America central- Honduras - Reportage

Honduras - La «tregua» de la guerra invisible

Por José Manuel Torres Funes y Ariel Torres Funes / Micmag - 29 mayo 2013
Honduras (América central), el país de los maras, es uno de los más peligrosos - La guerra en Honduras es probablemente una de las guerras más complejas que ocurren actualmente en el mundo. Una guerra del «fin de la historia», en uno de los patios traseros de Estados Unidos.

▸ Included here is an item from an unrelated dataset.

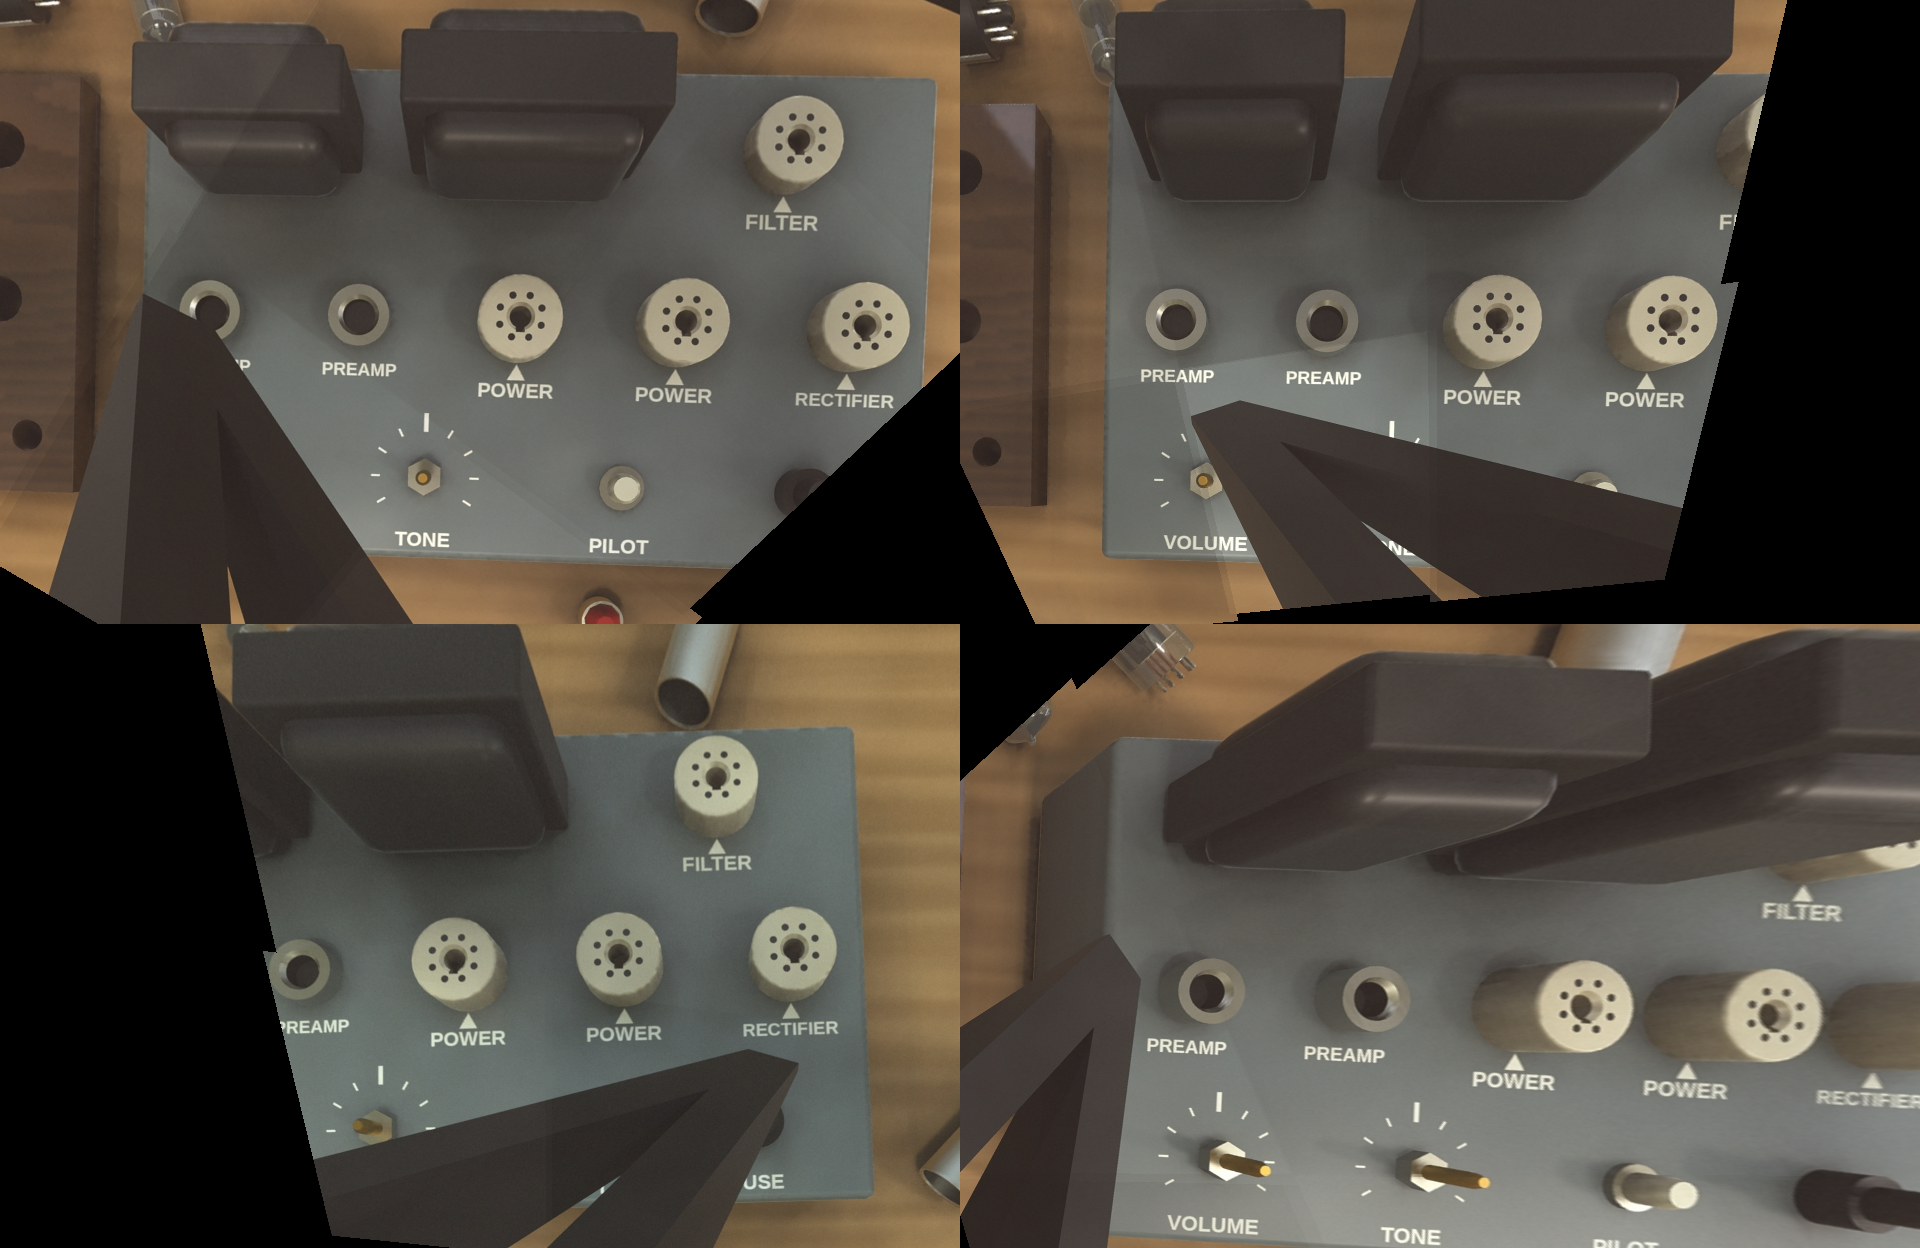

Honduras, situado en el corazón de Centroamérica, la estrecha franja continental que separa Sudamérica de Norteamérica, es considerado el tercer país más pobre (82% de la población vive bajo la línea de la pobreza) del continente, solamente detrás de Haití y Nicaragua. Según organismos internacionales, también es el país – que no está en una guerra declarada, como Siria, para el caso – más violento del mundo. Dos de sus ciudades, Tegucigalpa, la capital política y San Pedro Sula, la capital industrial del país, tienen índices de violencia similares a los de Bagdad, con más de 170 muertes violentas por cada 100 mil habitantes en el caso de San Pedro Sula.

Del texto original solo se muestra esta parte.